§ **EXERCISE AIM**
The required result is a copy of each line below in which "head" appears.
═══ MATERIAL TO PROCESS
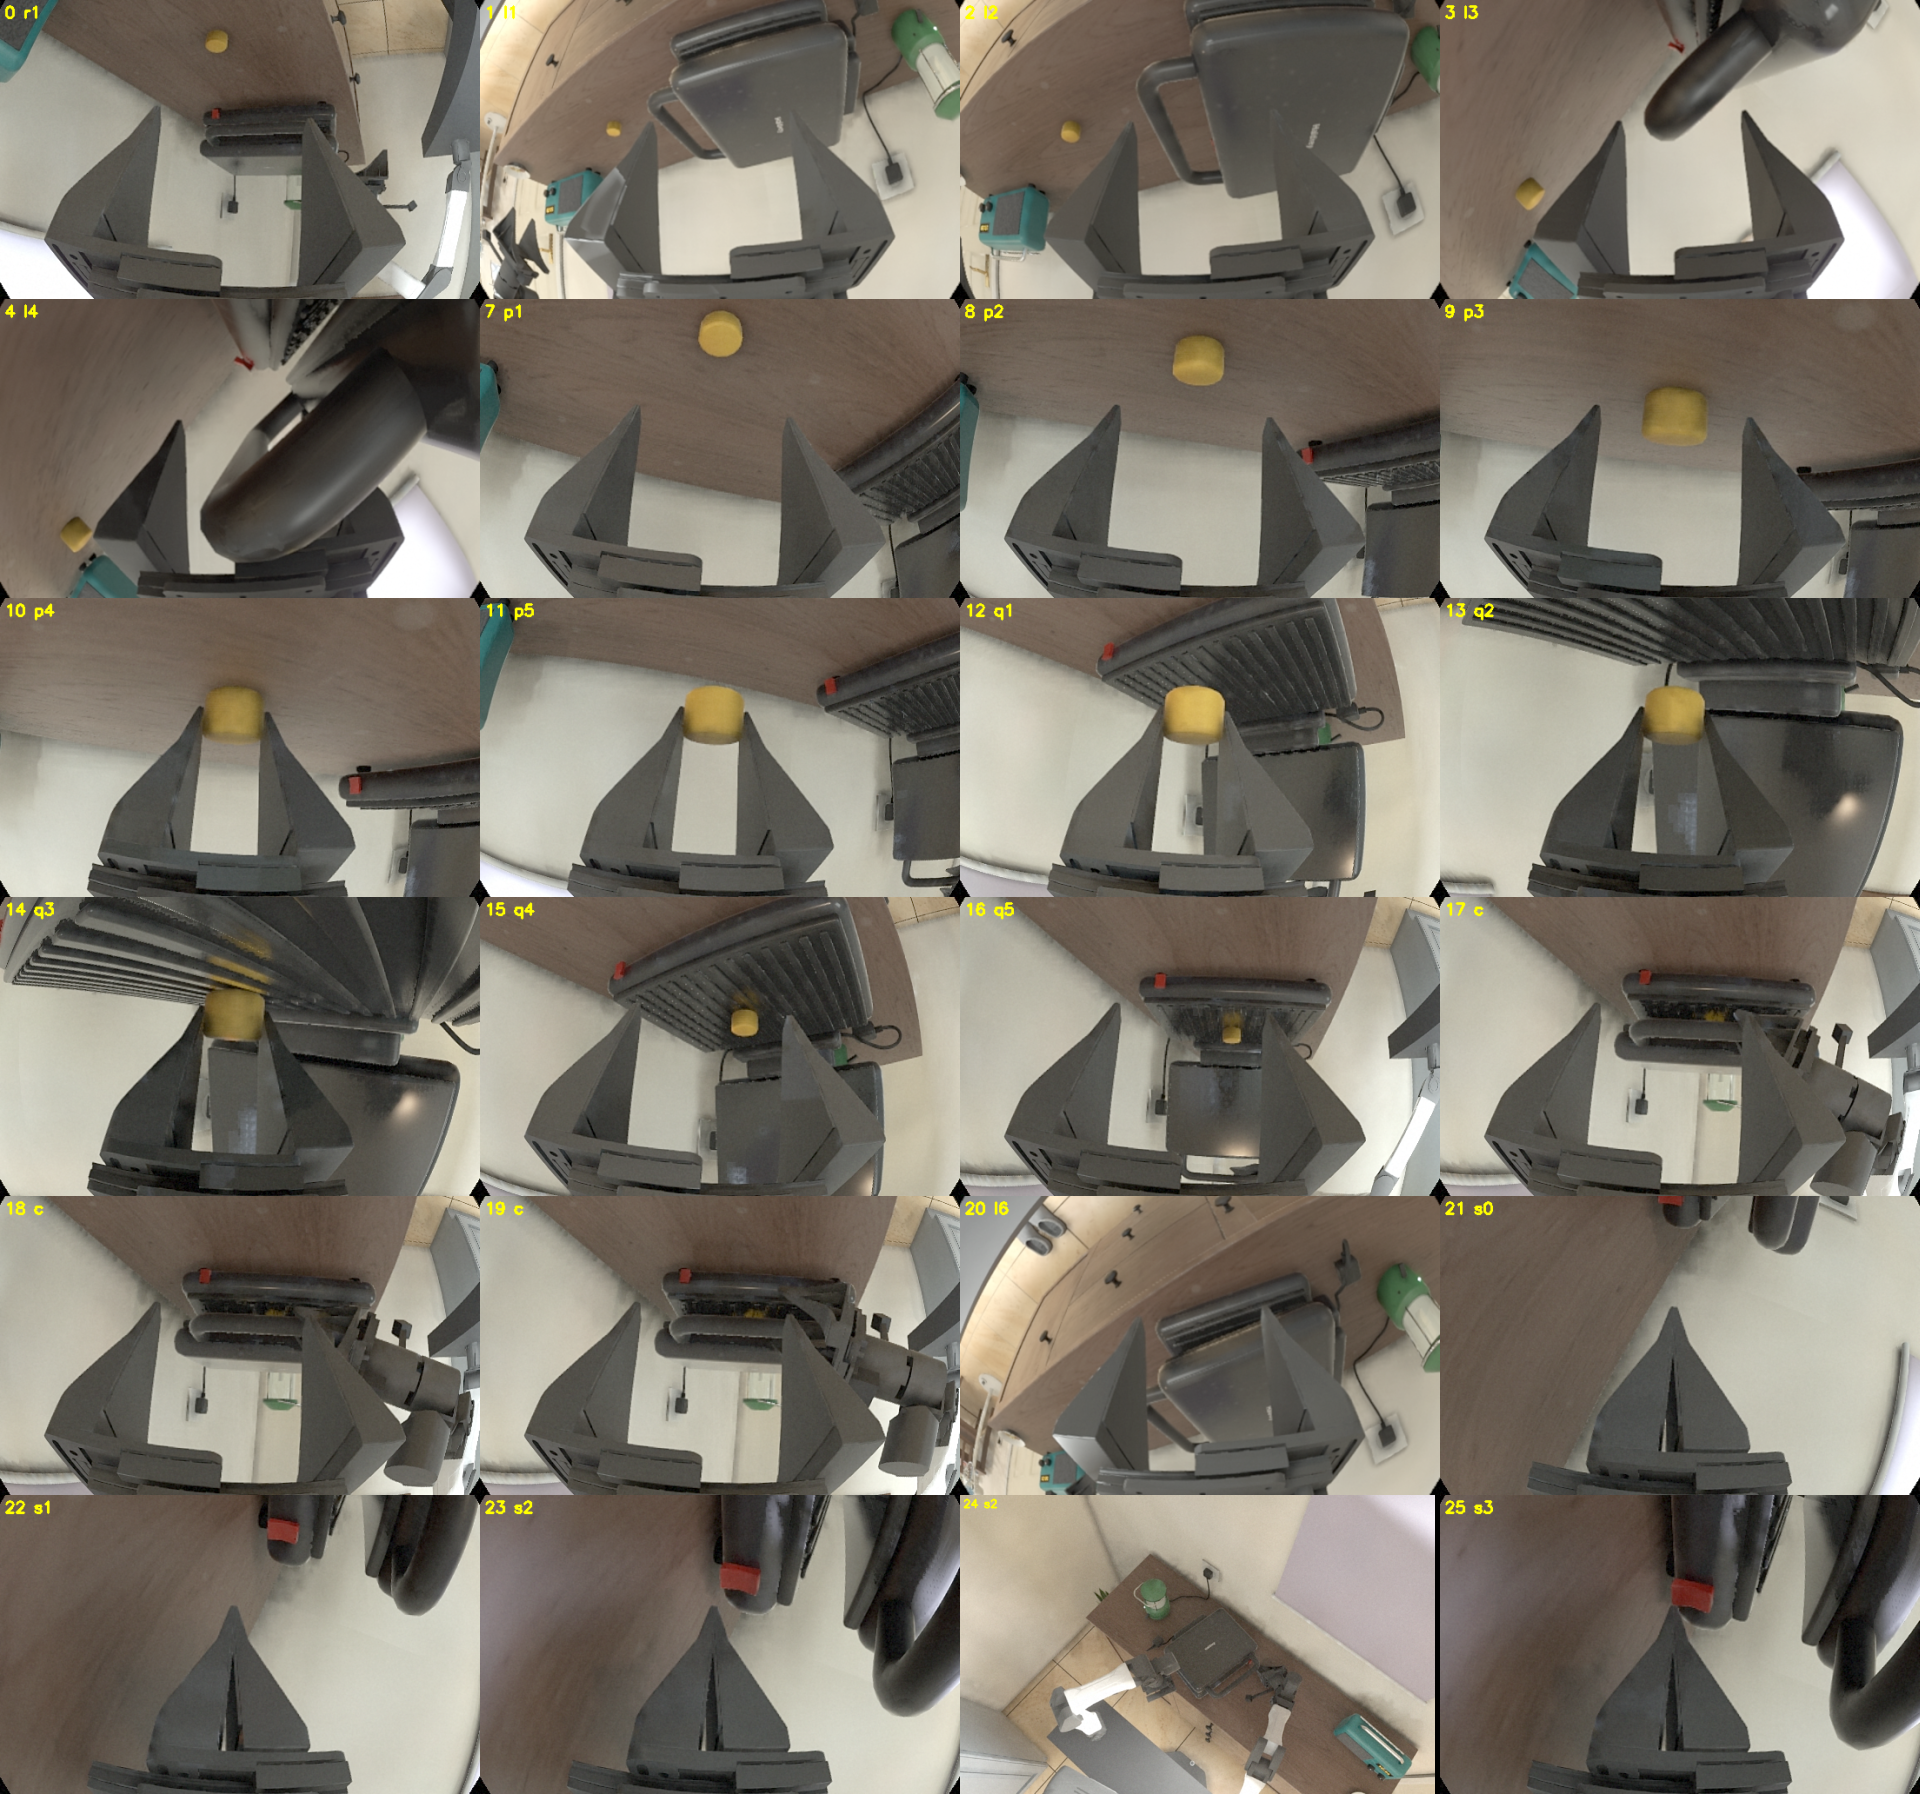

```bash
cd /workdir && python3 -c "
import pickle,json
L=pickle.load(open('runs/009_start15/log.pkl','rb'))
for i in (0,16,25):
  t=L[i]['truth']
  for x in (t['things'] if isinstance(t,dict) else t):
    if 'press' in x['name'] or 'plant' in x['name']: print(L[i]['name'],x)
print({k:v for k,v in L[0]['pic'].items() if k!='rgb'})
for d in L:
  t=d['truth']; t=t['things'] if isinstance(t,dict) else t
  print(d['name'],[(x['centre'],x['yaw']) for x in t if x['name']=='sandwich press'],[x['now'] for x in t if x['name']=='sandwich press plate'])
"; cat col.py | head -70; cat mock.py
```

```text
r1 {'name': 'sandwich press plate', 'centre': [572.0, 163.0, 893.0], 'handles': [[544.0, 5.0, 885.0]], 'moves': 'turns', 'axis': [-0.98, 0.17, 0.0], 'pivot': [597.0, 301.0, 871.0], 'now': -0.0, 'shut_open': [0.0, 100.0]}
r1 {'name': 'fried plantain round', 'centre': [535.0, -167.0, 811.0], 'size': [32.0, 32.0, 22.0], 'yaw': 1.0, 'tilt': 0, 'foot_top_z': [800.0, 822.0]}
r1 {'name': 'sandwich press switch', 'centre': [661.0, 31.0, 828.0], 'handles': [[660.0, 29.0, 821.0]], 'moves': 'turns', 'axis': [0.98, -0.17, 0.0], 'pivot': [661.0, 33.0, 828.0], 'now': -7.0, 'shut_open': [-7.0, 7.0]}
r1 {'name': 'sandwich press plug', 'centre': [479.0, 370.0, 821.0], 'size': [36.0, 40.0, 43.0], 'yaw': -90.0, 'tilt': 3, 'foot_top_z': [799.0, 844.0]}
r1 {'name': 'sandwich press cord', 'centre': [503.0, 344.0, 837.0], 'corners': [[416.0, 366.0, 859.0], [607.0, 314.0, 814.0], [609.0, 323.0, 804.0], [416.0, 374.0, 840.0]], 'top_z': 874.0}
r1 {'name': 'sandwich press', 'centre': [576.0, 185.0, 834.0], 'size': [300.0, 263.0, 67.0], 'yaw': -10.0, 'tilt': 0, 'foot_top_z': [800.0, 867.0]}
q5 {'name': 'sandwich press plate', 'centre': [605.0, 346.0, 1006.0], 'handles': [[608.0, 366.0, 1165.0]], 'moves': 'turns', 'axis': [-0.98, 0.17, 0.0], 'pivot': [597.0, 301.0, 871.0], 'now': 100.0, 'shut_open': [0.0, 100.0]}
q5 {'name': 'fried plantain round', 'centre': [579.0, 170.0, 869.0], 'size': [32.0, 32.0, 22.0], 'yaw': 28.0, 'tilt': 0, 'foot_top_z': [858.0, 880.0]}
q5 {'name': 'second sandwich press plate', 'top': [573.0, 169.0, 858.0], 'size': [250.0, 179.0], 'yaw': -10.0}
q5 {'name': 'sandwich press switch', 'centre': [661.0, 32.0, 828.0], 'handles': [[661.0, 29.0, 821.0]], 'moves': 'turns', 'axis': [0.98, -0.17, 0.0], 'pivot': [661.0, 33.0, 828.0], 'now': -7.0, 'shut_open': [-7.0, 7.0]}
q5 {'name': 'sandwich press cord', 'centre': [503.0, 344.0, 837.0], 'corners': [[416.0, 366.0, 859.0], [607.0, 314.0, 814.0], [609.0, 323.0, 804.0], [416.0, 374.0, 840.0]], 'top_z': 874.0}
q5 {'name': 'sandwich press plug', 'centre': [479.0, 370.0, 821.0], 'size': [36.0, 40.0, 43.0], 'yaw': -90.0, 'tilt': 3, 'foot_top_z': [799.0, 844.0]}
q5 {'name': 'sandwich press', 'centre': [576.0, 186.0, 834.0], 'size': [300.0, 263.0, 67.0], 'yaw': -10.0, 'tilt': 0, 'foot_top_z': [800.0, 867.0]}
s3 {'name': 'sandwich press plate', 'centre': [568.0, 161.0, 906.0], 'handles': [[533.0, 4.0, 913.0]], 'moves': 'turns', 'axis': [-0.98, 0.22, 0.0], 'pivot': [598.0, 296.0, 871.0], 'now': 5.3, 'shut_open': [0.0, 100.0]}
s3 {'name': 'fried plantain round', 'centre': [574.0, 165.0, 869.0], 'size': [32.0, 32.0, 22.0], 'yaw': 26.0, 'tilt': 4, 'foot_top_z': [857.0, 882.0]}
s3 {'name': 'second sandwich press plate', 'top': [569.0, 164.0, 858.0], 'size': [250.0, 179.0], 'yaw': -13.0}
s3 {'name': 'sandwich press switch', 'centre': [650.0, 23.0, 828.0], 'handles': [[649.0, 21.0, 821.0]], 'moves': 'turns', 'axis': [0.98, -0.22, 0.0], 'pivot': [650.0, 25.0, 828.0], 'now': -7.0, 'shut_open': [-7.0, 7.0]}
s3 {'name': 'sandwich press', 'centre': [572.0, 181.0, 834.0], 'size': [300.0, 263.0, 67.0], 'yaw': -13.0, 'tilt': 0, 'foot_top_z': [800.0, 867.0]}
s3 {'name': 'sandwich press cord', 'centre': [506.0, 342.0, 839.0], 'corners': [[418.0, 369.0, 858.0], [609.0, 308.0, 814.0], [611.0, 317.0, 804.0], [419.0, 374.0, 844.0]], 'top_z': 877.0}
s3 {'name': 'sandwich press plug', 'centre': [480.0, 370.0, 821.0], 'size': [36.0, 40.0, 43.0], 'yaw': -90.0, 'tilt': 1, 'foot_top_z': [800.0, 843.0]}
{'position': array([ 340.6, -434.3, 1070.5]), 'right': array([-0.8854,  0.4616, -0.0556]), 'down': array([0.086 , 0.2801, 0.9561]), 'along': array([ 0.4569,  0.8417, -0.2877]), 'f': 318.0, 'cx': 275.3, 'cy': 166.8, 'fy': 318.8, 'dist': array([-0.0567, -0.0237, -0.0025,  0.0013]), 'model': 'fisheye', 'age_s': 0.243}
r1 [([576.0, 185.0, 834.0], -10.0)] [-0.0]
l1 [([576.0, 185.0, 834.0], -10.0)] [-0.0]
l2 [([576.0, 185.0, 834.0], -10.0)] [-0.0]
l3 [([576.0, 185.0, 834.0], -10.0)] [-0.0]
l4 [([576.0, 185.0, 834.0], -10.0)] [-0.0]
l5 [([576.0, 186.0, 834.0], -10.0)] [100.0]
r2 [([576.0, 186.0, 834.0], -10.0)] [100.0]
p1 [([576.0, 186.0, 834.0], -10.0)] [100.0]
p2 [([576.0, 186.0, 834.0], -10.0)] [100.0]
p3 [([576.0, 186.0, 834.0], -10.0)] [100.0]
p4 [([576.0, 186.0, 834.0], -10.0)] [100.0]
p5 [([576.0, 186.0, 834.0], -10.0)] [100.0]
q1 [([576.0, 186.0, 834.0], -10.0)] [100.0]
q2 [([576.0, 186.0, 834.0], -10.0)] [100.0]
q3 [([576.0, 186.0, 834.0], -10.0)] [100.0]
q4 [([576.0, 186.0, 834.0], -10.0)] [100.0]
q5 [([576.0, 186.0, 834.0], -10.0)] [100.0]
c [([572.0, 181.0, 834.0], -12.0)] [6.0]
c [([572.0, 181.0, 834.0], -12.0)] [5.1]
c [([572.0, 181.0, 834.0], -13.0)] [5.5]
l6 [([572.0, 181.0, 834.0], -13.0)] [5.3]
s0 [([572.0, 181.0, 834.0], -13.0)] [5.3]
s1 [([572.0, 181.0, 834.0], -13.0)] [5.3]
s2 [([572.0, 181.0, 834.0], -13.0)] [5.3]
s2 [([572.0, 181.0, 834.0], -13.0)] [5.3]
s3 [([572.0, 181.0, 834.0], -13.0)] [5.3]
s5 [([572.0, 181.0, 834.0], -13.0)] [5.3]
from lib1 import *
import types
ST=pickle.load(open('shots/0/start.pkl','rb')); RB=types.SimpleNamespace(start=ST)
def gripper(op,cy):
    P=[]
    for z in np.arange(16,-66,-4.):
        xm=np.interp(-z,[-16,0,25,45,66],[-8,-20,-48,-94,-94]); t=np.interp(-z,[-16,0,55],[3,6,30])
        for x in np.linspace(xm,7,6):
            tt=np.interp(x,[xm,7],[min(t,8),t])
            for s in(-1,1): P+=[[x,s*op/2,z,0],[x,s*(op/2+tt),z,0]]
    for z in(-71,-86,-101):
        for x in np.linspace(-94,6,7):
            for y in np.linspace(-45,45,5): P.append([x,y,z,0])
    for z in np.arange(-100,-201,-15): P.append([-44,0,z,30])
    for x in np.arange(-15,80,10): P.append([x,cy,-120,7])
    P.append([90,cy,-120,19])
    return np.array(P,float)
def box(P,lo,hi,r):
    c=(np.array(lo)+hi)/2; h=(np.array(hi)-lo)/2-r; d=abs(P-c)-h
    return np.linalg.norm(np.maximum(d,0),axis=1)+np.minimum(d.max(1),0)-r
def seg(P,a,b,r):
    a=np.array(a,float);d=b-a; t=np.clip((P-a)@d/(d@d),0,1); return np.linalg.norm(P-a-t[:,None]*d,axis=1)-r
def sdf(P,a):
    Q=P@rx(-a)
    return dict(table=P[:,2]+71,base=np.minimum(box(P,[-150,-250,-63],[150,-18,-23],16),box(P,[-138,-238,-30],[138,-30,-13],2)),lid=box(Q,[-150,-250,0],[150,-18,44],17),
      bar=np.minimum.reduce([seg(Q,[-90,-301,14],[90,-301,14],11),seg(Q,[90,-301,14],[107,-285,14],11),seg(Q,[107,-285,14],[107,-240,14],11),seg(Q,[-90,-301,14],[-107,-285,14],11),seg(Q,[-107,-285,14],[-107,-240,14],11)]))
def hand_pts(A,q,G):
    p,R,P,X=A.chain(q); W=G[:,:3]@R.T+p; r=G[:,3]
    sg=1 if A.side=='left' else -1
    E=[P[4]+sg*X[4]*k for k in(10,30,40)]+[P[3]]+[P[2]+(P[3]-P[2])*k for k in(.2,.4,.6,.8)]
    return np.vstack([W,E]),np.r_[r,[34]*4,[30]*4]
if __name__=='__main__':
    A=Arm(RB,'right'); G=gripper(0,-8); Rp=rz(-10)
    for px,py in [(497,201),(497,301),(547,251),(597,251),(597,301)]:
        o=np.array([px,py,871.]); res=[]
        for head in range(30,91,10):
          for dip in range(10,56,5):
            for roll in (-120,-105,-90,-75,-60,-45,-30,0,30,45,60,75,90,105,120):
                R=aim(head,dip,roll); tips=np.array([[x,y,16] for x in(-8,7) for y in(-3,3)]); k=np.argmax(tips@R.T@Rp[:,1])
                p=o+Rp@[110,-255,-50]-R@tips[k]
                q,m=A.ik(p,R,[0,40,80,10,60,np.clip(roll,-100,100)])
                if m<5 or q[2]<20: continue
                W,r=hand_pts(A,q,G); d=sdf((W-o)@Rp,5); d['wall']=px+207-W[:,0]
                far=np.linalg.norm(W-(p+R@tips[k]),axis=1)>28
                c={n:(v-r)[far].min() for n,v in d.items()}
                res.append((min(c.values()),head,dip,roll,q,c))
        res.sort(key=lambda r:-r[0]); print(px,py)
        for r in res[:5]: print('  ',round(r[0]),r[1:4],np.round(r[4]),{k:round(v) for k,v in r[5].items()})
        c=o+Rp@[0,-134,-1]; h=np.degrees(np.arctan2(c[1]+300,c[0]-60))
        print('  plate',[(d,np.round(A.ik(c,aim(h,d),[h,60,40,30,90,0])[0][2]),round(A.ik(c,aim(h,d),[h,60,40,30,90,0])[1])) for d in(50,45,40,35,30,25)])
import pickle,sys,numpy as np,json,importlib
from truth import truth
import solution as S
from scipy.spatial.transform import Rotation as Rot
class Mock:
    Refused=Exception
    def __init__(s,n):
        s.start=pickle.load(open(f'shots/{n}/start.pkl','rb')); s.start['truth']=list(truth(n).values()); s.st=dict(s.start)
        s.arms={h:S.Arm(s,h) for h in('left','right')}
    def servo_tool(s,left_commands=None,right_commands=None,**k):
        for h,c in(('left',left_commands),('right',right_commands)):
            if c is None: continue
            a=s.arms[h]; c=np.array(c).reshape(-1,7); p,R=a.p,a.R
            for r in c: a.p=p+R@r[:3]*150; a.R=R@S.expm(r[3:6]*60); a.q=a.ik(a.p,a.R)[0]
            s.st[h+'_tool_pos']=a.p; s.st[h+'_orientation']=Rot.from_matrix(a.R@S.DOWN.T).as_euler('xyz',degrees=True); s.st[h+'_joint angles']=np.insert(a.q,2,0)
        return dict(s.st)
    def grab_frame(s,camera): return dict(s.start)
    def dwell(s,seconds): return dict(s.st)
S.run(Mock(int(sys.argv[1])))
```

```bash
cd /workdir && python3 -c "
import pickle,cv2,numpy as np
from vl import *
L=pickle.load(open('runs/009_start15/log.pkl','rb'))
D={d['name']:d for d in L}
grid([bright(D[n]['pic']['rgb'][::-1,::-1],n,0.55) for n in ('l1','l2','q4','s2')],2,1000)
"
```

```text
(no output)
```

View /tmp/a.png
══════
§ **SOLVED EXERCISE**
"; cat col.py | head -70; cat mock.py
        for head in range(30,91,10):
                R=aim(head,dip,roll); tips=np.array([[x,y,16] for x in(-8,7) for y in(-3,3)]); k=np.argmax(tips@R.T@Rp[:,1])
                res.append((min(c.values()),head,dip,roll,q,c))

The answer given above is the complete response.